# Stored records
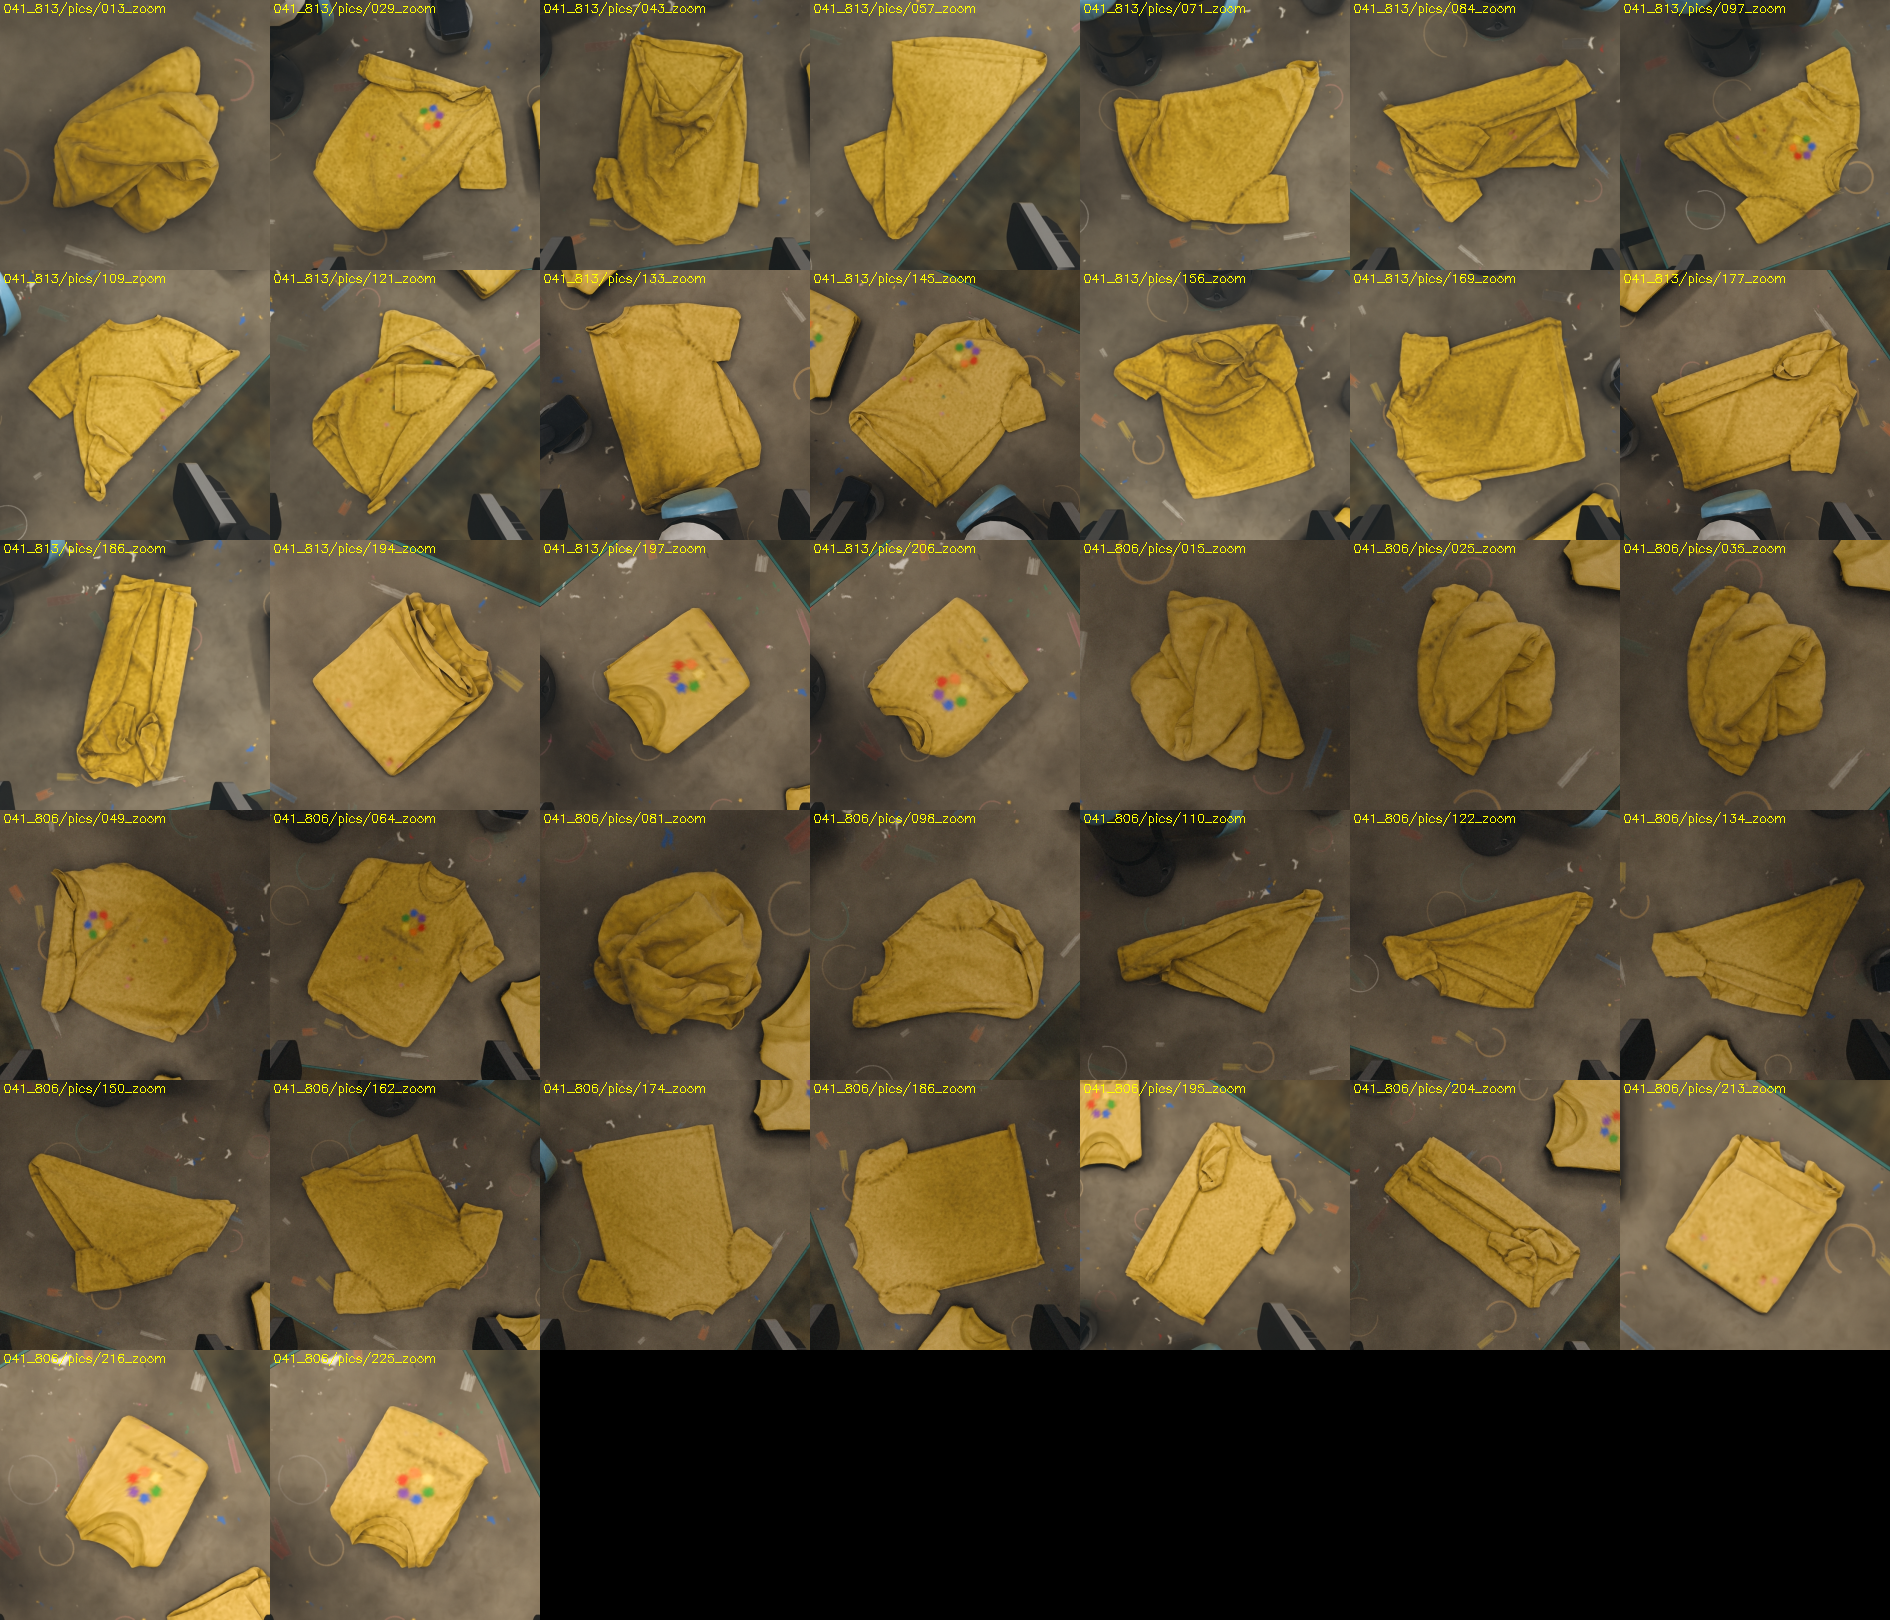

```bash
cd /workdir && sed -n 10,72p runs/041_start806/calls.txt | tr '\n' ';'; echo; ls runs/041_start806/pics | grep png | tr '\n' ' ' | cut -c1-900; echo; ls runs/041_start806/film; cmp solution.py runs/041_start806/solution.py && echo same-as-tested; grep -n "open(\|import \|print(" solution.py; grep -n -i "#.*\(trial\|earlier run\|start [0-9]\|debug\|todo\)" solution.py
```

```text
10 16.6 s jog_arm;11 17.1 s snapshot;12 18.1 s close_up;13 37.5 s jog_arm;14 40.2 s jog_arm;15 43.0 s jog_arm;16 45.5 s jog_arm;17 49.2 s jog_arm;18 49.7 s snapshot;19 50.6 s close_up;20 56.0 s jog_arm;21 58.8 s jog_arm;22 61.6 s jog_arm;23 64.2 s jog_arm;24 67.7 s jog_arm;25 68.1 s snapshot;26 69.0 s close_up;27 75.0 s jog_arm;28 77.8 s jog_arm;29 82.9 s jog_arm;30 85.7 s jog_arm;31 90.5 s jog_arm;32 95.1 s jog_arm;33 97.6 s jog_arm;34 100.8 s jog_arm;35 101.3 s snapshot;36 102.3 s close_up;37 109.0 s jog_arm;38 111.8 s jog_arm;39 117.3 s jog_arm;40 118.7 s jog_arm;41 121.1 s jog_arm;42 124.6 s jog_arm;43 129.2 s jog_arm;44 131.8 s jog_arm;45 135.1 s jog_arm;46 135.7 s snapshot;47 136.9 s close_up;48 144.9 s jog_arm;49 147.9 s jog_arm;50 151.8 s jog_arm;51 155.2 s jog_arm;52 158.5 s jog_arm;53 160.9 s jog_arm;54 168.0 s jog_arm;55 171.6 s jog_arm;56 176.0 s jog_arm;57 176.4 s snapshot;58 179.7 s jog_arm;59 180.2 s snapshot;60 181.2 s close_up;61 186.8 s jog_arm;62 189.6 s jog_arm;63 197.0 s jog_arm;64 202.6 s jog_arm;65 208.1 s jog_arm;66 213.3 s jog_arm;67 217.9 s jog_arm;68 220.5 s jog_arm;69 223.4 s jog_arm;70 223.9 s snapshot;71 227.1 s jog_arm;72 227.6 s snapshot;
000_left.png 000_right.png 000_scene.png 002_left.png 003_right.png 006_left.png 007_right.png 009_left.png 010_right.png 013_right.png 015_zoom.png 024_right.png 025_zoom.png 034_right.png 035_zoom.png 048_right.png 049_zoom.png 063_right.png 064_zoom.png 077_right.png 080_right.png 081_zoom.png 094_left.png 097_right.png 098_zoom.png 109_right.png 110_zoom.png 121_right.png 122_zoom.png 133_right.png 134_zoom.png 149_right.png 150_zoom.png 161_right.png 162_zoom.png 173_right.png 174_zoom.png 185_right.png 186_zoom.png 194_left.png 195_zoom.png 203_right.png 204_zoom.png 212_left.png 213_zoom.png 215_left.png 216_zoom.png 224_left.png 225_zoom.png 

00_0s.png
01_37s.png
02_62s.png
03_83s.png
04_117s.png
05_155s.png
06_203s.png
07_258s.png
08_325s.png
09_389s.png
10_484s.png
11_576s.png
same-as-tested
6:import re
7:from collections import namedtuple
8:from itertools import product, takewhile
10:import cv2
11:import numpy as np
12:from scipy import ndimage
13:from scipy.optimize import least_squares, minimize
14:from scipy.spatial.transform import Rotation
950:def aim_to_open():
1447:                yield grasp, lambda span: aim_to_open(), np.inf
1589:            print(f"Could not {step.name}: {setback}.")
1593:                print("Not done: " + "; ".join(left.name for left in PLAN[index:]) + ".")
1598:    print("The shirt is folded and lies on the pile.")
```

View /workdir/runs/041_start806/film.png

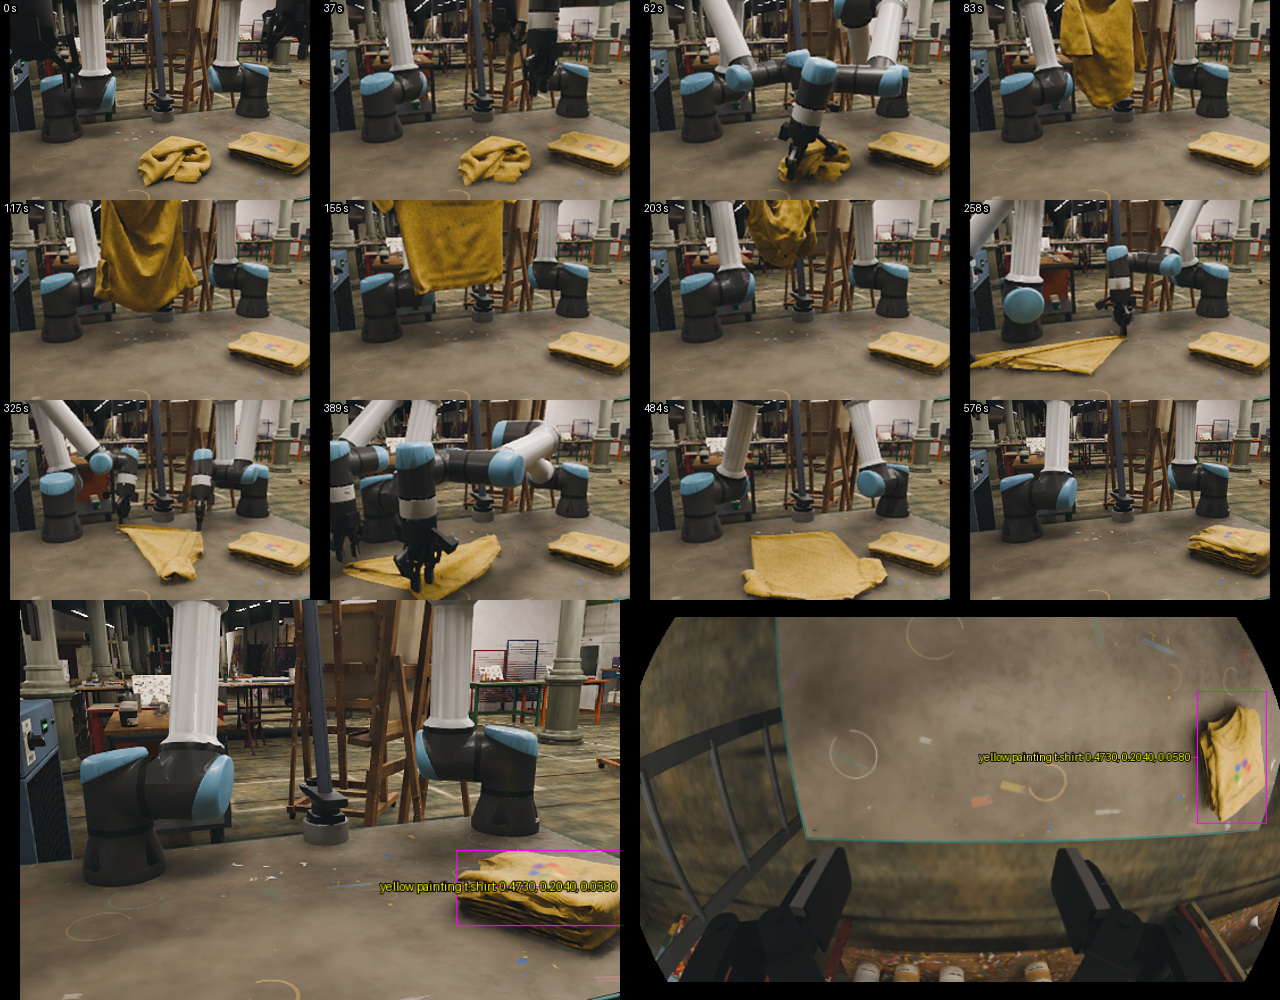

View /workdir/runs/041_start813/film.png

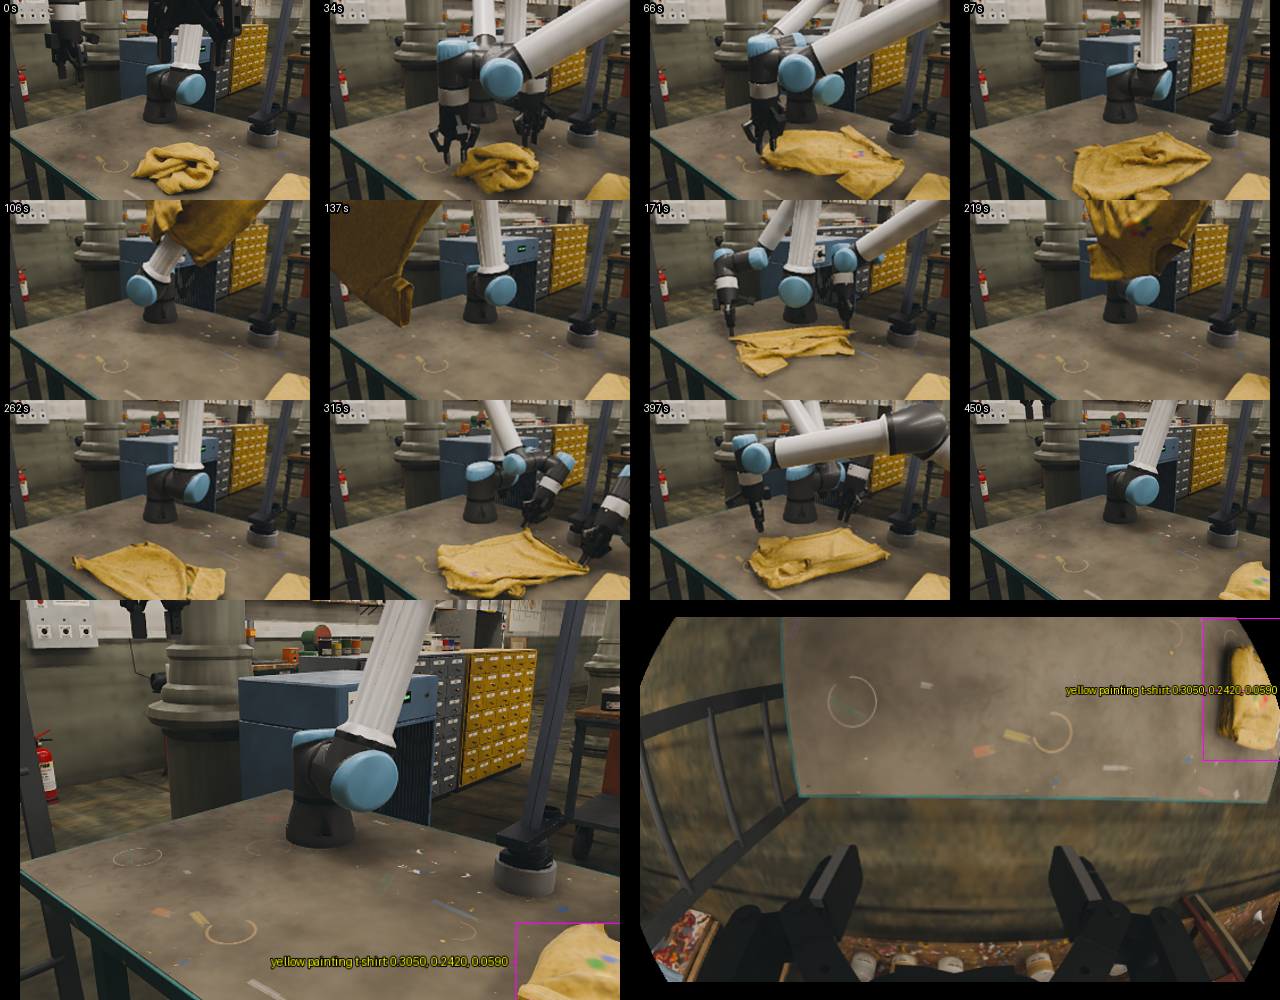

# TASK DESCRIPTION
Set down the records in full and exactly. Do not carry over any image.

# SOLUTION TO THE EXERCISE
```bash
cd /workdir && sed -n 10,72p runs/041_start806/calls.txt | tr '\n' ';'; echo; ls runs/041_start806/pics | grep png | tr '\n' ' ' | cut -c1-900; echo; ls runs/041_start806/film; cmp solution.py runs/041_start806/solution.py && echo same-as-tested; grep -n "open(\|import \|print(" solution.py; grep -n -i "#.*\(trial\|earlier run\|start [0-9]\|debug\|todo\)" solution.py
```

```text
10 16.6 s jog_arm;11 17.1 s snapshot;12 18.1 s close_up;13 37.5 s jog_arm;14 40.2 s jog_arm;15 43.0 s jog_arm;16 45.5 s jog_arm;17 49.2 s jog_arm;18 49.7 s snapshot;19 50.6 s close_up;20 56.0 s jog_arm;21 58.8 s jog_arm;22 61.6 s jog_arm;23 64.2 s jog_arm;24 67.7 s jog_arm;25 68.1 s snapshot;26 69.0 s close_up;27 75.0 s jog_arm;28 77.8 s jog_arm;29 82.9 s jog_arm;30 85.7 s jog_arm;31 90.5 s jog_arm;32 95.1 s jog_arm;33 97.6 s jog_arm;34 100.8 s jog_arm;35 101.3 s snapshot;36 102.3 s close_up;37 109.0 s jog_arm;38 111.8 s jog_arm;39 117.3 s jog_arm;40 118.7 s jog_arm;41 121.1 s jog_arm;42 124.6 s jog_arm;43 129.2 s jog_arm;44 131.8 s jog_arm;45 135.1 s jog_arm;46 135.7 s snapshot;47 136.9 s close_up;48 144.9 s jog_arm;49 147.9 s jog_arm;50 151.8 s jog_arm;51 155.2 s jog_arm;52 158.5 s jog_arm;53 160.9 s jog_arm;54 168.0 s jog_arm;55 171.6 s jog_arm;56 176.0 s jog_arm;57 176.4 s snapshot;58 179.7 s jog_arm;59 180.2 s snapshot;60 181.2 s close_up;61 186.8 s jog_arm;62 189.6 s jog_arm;63 197.0 s jog_arm;64 202.6 s jog_arm;65 208.1 s jog_arm;66 213.3 s jog_arm;67 217.9 s jog_arm;68 220.5 s jog_arm;69 223.4 s jog_arm;70 223.9 s snapshot;71 227.1 s jog_arm;72 227.6 s snapshot;
000_left.png 000_right.png 000_scene.png 002_left.png 003_right.png 006_left.png 007_right.png 009_left.png 010_right.png 013_right.png 015_zoom.png 024_right.png 025_zoom.png 034_right.png 035_zoom.png 048_right.png 049_zoom.png 063_right.png 064_zoom.png 077_right.png 080_right.png 081_zoom.png 094_left.png 097_right.png 098_zoom.png 109_right.png 110_zoom.png 121_right.png 122_zoom.png 133_right.png 134_zoom.png 149_right.png 150_zoom.png 161_right.png 162_zoom.png 173_right.png 174_zoom.png 185_right.png 186_zoom.png 194_left.png 195_zoom.png 203_right.png 204_zoom.png 212_left.png 213_zoom.png 215_left.png 216_zoom.png 224_left.png 225_zoom.png 

00_0s.png
01_37s.png
02_62s.png
03_83s.png
04_117s.png
05_155s.png
06_203s.png
07_258s.png
08_325s.png
09_389s.png
10_484s.png
11_576s.png
same-as-tested
6:import re
7:from collections import namedtuple
8:from itertools import product, takewhile
10:import cv2
11:import numpy as np
12:from scipy import ndimage
13:from scipy.optimize import least_squares, minimize
14:from scipy.spatial.transform import Rotation
950:def aim_to_open():
1447:                yield grasp, lambda span: aim_to_open(), np.inf
1589:            print(f"Could not {step.name}: {setback}.")
1593:                print("Not done: " + "; ".join(left.name for left in PLAN[index:]) + ".")
1598:    print("The shirt is folded and lies on the pile.")
```

View /workdir/runs/041_start806/film.png


View /workdir/runs/041_start813/film.png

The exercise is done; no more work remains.